There was one problem. The original SCH-79797 killed human and bacterial cells at about the same level. So, as a medicine, there was a risk of killing the patient before killing the infection. The derivative Irresistin-16 has fixed it. It is about 1,000 times more potent against bacteria than human cells, making it a promising antibiotic. As a final confirmation, researchers have demonstrated that irresistin-16 can be used to treat infected mice N. gonorrhoeae..

New kibo

The poison arrow paradigm could revolutionize antibiotic development KC Huang, Professor of Biotechnology and Microbiology and Immunology at Stanford University who was not involved in this research.

“What I can’t exaggerate is that antibiotic research has stagnated for decades,” Huang said. “It’s rare to find a scientific field that is very well studied and still needs new energy shocks.”

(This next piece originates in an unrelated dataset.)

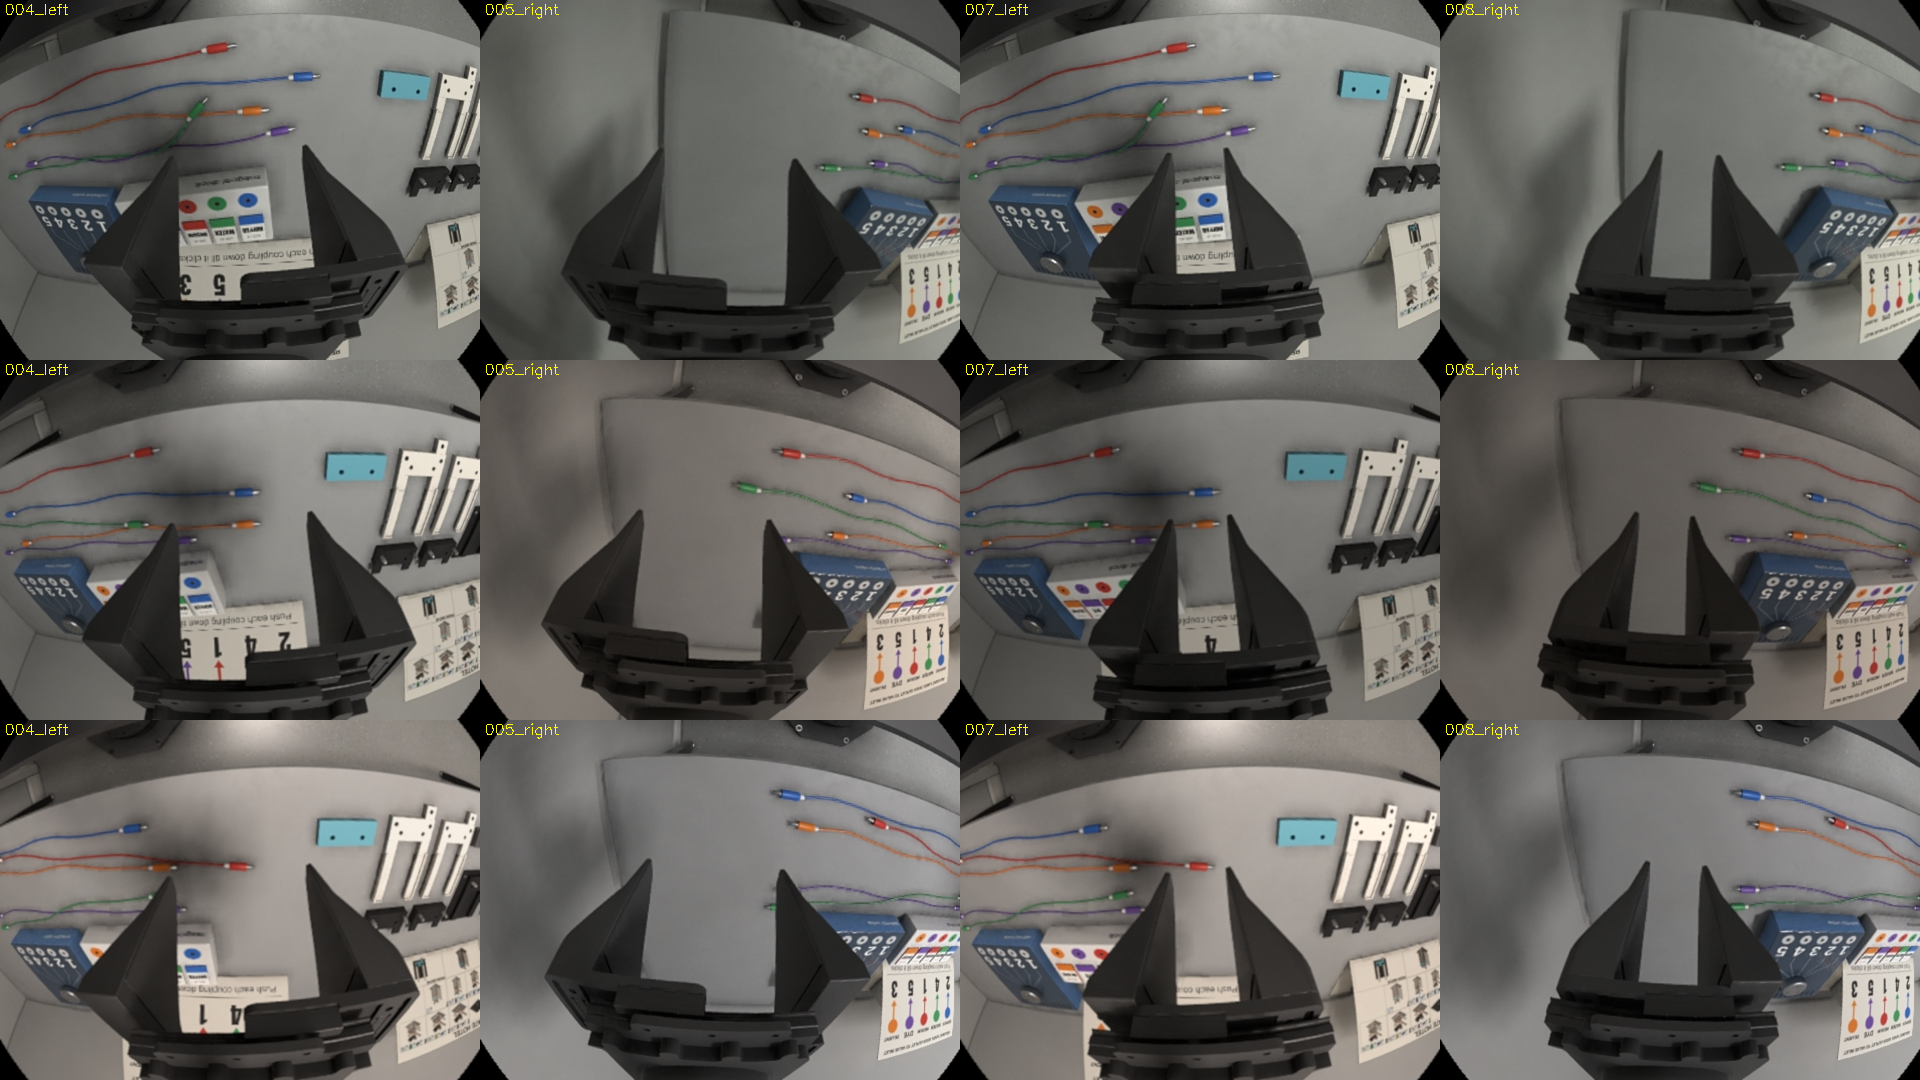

The poison arrow, a synergistic effect of the two mechanisms that attack bacteria, “can do just that,” said Huang, a postdoctoral fellow at Princeton from 2004 to 2008. Inspired by this, we begin the design of new compounds. That’s why this work was so exciting. “

In particular, two mechanisms, arrows and poisons, target processes that exist in both bacterial and mammalian cells, respectively. Folic acid is essential to mammals (hence the reason pregnant women are told to take folic acid), and of course both bacteria and mammalian cells have membranes. “This gives us a great deal of hope, because people ignore the majority because they thought, “Oh, I can’t target it. That’s why I also kill humans.” Because I was doing it. “.

“Such studies say we can go back and reconsider what we considered to be the limits to the development of new antibiotics,” Huang said. “From a social perspective, it’s great to have new hope for the future.”